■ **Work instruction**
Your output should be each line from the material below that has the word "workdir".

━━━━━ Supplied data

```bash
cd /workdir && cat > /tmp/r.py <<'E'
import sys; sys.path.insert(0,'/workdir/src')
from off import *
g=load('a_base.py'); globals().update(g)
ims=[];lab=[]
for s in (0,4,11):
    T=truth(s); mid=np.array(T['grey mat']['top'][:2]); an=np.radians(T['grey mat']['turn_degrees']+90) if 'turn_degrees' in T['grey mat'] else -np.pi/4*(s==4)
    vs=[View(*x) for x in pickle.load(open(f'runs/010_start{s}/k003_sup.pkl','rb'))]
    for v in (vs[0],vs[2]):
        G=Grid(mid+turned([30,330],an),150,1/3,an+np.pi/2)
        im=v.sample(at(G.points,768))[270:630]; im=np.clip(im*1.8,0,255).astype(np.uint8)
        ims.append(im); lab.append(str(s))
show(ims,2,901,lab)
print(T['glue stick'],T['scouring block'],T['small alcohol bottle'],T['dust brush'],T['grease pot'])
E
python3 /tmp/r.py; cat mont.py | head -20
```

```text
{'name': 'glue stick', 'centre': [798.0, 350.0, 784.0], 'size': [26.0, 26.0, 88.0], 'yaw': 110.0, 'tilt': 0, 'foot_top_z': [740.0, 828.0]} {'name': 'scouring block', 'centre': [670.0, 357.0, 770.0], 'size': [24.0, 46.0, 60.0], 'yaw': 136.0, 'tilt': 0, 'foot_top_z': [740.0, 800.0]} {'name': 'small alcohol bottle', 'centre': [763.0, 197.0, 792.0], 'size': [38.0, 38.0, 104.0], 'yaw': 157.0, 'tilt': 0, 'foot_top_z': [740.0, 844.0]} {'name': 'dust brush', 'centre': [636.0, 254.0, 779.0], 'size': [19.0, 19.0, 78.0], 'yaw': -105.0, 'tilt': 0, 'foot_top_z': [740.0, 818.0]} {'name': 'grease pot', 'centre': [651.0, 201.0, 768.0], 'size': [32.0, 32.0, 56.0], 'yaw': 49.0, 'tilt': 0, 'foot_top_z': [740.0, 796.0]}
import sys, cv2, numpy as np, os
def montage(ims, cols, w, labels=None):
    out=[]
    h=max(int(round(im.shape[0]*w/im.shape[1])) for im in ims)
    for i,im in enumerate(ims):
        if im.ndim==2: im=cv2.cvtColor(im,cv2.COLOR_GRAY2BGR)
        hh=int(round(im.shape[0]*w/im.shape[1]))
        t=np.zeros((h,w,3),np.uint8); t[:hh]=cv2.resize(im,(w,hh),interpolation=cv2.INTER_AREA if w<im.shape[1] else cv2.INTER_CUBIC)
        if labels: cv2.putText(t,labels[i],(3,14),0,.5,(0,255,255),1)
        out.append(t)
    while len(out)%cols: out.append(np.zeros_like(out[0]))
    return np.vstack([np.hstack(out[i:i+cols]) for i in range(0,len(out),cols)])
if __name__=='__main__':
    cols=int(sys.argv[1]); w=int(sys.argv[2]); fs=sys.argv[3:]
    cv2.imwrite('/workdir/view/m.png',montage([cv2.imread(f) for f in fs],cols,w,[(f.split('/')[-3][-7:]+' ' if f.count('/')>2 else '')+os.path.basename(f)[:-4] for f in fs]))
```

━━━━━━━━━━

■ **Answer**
cd /workdir && cat > /tmp/r.py <<'E'
import sys; sys.path.insert(0,'/workdir/src')
    cv2.imwrite('/workdir/view/m.png',montage([cv2.imread(f) for f in fs],cols,w,[(f.split('/')[-3][-7:]+' ' if f.count('/')>2 else '')+os.path.basename(f)[:-4] for f in fs]))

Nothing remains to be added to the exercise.